To Dominik's references, may I add Martha Nussbaum,Not for Profit: Why Democracy
Needs the Humanities
(Princeton U Press 2010). Not specifically about the market model which misrepresents students as customers, but it does attack the idea that education should have economically measurable outcomes.
Dermot Killingley
On 29 Apr 2014 at 3:31, Dominik Wujastyk wrote:
>
> Traphagan makes an excellent point. I have also long maintained - in
> conversation with patient friends and colleagues - that "business" is
> an entirely inappropriate metaphor for understanding or regulating
> what happens in universities.
>
> Anthropologists like Cris Shore and Susan Wright (1999 ), Marylin
> Strathearn (1997), Strathern and contributors (2000 ), again Shore
> (2008), and other social anthropologists have identified and studied
> the spread of "audit culture" and the marketization of higher
> education since the 90s, and documented some of its distorting effects
> on teaching and research, and the effect of this cultural change on
> the working lives of academics.
>
> The costs of the audit process itself is rarely, if ever assessed.
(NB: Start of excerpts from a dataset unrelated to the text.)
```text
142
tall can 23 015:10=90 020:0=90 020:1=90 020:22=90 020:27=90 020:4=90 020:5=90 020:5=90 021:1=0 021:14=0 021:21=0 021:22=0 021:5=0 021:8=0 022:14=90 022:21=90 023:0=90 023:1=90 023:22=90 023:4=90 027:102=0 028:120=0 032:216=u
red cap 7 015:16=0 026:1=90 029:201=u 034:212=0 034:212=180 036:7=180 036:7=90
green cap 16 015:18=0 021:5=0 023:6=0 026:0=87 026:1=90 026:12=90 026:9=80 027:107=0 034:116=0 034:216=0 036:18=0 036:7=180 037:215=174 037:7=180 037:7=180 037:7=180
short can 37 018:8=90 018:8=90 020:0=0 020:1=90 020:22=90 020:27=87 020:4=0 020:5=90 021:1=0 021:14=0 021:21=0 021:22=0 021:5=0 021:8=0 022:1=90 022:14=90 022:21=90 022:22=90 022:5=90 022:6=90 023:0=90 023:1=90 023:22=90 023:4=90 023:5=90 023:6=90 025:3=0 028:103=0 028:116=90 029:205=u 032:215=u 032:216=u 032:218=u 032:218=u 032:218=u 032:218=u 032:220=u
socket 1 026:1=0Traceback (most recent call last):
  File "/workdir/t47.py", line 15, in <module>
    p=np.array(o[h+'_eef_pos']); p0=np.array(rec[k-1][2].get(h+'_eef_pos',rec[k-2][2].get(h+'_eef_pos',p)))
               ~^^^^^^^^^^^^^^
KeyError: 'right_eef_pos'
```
Nor
> has a serious public challenge ever been mounted, to my knowledge, to
> the logical circularity of the processes involved attempting to
> establish public trust in academic processes, although studies like
> Power (1995 ) do reveal major flaws and deceptions that often
> accompany a reliance on numerical and audit-style assessment in
> general, and even its pointlessness.
>
> --
> Dr Dominik Wujastyk
> Department of South Asia, Tibetan and Buddhist Studies,
> University of Vienna,
> Spitalgasse 2-4, Courtyard 2, Entrance 2.1
> 1090 Vienna, Austria
> and
> Adjunct Professor,
> Division of Health and Humanities,
> St. John's Research Institute, Bangalore, India.
> Project | home page | HSSA | PGP
>
>
>
>
>
> wrote:
> You my like this op-ed written by one of my colleagues here at the
> University of Texas at Austin about the "business model" for
> universities talked about both here and in Europe.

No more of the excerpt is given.